Tribunal Administratif de Nantes — Décision N° TA44-2500585

mardi 8 avril 2025

JuridictionTribunal Administratif de Nantes
SectionTribunal Administratif de Nantes
N° DossierTA44-2500585
TypeOrdonnance

Résumé IA

Le Tribunal administratif de Nantes a rejeté la requête de M. B contestant le refus de naturalisation du préfet de la Haute-Corse. La requête a été jugée manifestement irrecevable car M. B n'a pas justifié avoir exercé le recours administratif préalable obligatoire auprès du ministre chargé des naturalisations, conformément à l'article 45 du décret 93-1362 du 30 décembre 1993. Malgré une demande de régularisation notifiée via Télérecours citoyens, l'intéressé n'a pas produit les pièces requises dans le délai imparti. L'ordonnance se fonde sur l'article R. 222-1 4° du code de justice administrative pour rejeter la requête sans examen au fond.

Texte intégral

Vu la procédure suivante :

Par une requête, enregistrée le 13 janvier 2025, M. A B demande au tribunal d'annuler la décision du 5 décembre 2024 par laquelle le préfet de la Haute-Corse a rejeté sa demande de naturalisation.

Vu les autres pièces du dossier.

Vu :

- le décret 93-1362 du 30 décembre 1993 ;

- le code de justice administrative.

Considérant ce qui suit :

1. Aux termes de l'article R. 222-1 du code de justice administrative : " () les présidents de formation de jugement des tribunaux () peuvent, par ordonnance : / () 4º Rejeter les requêtes manifestement irrecevables, lorsque la juridiction n'est pas tenue d'inviter leur auteur à les régulariser ou qu'elles n'ont pas été régularisées à l'expiration du délai imparti par une demande en ce sens () ".

2. En vertu de l'article 45 du décret du 30 décembre 1993 relatif aux déclarations de nationalité, aux décisions de naturalisation, de réintégration, de perte, de déchéance et de retrait de la nationalité française, la décision préfectorale déclarant irrecevable, ajournant ou rejetant une demande de naturalisation peut faire l'objet, dans les deux mois suivant sa notification, d'un recours auprès du ministre chargé des naturalisations. Aux termes du deuxième alinéa de cet article, ce recours " constitue un préalable obligatoire à l'exercice d'un recours contentieux, à peine d'irrecevabilité de ce dernier ".

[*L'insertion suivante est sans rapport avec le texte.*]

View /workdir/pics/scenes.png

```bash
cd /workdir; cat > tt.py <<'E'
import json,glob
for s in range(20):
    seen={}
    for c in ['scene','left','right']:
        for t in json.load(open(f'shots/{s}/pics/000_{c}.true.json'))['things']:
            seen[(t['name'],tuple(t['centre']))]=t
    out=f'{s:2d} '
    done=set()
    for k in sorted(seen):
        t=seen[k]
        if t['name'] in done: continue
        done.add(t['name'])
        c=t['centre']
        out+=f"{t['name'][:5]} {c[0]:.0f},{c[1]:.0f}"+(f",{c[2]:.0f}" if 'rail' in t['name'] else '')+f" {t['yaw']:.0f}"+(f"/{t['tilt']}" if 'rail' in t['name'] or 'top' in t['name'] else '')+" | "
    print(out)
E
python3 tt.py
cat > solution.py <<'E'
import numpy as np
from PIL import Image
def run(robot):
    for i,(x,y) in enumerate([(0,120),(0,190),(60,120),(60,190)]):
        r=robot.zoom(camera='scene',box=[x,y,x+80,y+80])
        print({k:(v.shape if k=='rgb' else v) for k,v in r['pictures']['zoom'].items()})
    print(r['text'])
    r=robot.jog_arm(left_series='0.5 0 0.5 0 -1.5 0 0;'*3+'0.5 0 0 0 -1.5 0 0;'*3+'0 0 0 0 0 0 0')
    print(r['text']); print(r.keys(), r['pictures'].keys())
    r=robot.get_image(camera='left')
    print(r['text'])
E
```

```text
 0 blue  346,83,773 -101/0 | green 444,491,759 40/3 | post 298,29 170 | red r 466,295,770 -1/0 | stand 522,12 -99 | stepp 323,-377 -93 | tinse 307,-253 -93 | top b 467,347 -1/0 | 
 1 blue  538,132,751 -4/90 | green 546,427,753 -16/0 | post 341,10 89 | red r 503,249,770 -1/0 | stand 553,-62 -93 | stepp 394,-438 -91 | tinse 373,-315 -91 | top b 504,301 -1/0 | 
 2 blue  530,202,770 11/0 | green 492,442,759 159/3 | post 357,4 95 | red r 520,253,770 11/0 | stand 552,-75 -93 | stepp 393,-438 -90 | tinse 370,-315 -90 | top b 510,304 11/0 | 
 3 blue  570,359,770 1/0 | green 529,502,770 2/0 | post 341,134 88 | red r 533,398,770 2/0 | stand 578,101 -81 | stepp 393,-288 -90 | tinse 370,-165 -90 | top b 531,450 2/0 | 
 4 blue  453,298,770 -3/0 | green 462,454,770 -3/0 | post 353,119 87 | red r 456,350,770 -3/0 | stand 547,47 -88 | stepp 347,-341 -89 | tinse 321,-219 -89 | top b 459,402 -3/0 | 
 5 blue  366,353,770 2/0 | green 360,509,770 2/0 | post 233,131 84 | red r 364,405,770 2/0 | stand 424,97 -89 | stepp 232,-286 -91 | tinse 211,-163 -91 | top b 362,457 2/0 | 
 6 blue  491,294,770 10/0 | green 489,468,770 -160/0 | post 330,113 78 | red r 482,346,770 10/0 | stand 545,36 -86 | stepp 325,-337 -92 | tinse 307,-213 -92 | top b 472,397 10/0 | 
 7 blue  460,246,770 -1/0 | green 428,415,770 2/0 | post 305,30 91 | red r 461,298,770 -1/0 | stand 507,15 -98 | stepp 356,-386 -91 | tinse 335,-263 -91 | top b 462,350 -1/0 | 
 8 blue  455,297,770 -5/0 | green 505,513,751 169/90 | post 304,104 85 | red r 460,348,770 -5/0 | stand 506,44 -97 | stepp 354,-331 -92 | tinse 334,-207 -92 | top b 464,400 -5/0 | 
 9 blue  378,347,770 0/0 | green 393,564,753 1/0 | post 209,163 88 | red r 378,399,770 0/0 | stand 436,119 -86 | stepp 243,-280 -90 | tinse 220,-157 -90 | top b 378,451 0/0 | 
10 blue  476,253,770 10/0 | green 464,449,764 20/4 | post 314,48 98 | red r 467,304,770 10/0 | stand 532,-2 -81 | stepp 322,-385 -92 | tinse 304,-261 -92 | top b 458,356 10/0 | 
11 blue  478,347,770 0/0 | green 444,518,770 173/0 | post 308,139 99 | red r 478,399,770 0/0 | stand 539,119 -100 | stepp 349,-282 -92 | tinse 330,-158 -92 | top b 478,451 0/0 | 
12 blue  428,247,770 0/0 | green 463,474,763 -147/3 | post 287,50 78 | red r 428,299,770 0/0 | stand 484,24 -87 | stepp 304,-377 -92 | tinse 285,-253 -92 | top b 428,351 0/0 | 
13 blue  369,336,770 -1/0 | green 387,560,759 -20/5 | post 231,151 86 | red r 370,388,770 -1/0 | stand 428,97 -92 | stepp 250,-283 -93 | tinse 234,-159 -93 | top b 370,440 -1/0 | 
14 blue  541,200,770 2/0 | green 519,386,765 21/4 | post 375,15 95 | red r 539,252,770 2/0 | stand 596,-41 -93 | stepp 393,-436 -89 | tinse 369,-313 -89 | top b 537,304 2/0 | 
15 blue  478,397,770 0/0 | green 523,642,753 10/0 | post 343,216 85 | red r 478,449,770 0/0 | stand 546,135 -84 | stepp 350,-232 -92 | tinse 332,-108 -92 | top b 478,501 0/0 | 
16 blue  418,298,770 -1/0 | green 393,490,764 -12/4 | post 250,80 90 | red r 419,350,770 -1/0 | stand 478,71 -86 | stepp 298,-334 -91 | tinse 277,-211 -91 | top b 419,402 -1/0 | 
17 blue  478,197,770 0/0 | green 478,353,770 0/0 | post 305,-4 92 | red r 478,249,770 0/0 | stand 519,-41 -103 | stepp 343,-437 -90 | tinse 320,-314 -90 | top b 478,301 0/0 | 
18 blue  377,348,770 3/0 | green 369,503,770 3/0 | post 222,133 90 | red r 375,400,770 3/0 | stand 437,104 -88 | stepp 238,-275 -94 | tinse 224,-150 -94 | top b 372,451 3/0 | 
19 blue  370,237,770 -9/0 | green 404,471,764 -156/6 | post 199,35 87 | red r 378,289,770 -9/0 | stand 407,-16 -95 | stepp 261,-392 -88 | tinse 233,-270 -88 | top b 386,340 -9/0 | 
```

3. Aux termes de l'article R. 611-8-6 du code de justice administrative, applicable aux communications et notifications prévues par le livre VI adressées par le moyen du téléservice mentionné à l'article R. 414-2 du même code : " Les parties sont réputées avoir reçu la communication ou la notification à la date de première consultation du document qui leur a été adressé par voie électronique, certifiée par l'accusé de réception délivré par l'application informatique, ou, à défaut de consultation dans un délai de deux jours ouvrés à compter de la date de mise à disposition du document dans l'application, à l'issue de ce délai. Sauf demande contraire de leur part, les parties sont alertées de toute nouvelle communication ou notification par un message électronique envoyé à l'adresse choisie par elles () ".

4. La requête déposée par M. B n'était pas accompagnée de la copie de la décision du ministre chargé des naturalisations statuant sur le recours administratif préalable obligatoire mentionné au point 2 ni de la pièce justifiant du dépôt d'un tel recours. Par un courrier mis à disposition dans l'application Télérecours citoyens le 15 janvier 2025 et dont il est réputé avoir reçu notification régulière à l'issue du délai de deux jours mentionné à l'article R. 611-8-6 précité, le greffe a invité M. B à justifier, dans un délai de quinze jours, avoir exercé ce recours à l'encontre de la décision du préfet statuant sur sa demande de naturalisation. En dépit de cette demande, M. B n'a cependant pas produit les éléments demandés ni justifié de l'impossibilité de les produire. Ainsi, cette requête, qui n'a pas été régularisée, est entachée d'une irrecevabilité manifeste et ne peut qu'être rejetée.

O R D O N N E :

Article 1er : La requête de M. B est rejetée

Article 2 : La présente ordonnance sera notifiée à M. A B.

Fait à Nantes, le 8 avril 2025.

La présidente,

M.-P. ALLIO-ROUSSEAU

La République mande et ordonne au ministre d'Etat, ministre de l'intérieur en ce qui le concerne ou à tous commissaires de justice à ce requis en ce qui concerne les voies de droit commun contre les parties privées, de pourvoir à l'exécution de la présente décision.